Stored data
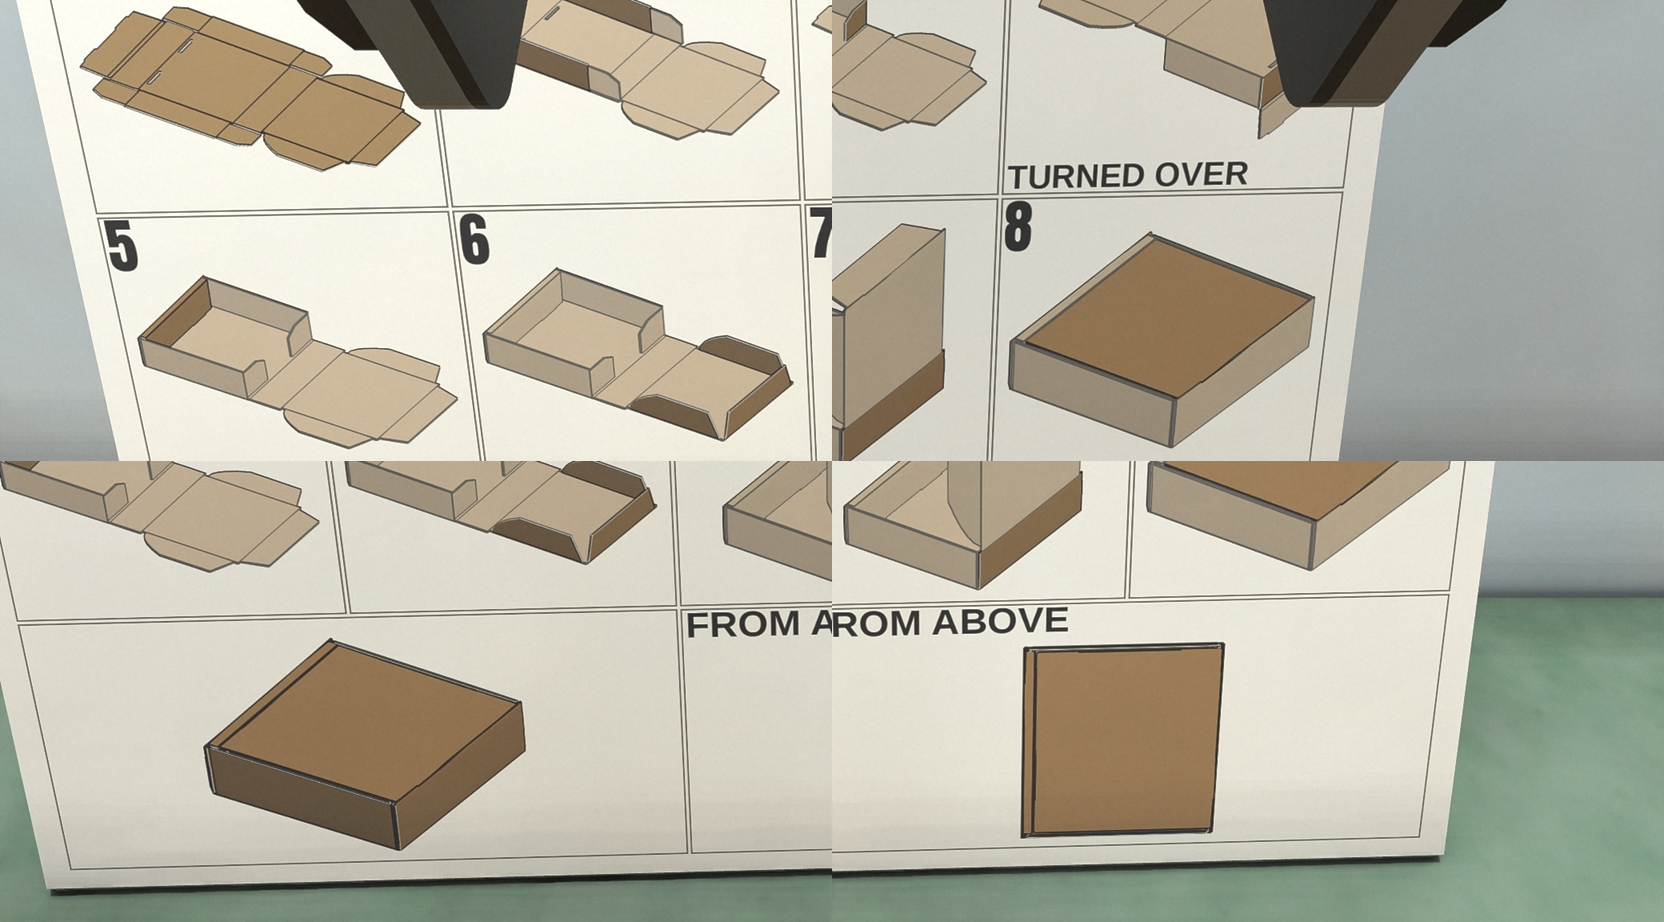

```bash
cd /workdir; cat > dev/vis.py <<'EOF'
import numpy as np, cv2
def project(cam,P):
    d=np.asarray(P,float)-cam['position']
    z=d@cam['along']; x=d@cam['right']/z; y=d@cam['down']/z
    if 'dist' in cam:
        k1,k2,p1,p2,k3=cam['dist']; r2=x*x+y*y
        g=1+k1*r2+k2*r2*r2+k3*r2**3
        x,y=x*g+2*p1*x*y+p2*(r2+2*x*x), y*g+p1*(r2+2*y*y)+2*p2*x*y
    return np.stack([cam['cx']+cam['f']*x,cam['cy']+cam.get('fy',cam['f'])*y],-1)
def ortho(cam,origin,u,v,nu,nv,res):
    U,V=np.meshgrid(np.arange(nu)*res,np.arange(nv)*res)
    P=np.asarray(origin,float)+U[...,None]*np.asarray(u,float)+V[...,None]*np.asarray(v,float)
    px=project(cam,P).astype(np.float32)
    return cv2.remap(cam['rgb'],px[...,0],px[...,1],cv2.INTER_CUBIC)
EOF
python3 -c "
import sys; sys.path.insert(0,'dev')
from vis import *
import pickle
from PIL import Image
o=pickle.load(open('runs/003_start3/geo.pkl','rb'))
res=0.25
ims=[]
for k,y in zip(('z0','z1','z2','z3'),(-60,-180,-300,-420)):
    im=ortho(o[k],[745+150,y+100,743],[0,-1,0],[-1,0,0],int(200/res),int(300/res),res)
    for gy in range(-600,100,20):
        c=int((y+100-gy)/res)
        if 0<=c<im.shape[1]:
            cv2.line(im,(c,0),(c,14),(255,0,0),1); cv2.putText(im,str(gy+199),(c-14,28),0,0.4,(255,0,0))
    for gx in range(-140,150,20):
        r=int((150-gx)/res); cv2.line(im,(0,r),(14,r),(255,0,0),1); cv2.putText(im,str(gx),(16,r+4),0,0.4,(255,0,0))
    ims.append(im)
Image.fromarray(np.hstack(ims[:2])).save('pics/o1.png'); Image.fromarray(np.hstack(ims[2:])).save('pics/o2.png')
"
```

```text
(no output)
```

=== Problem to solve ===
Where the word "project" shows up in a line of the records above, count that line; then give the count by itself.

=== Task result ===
2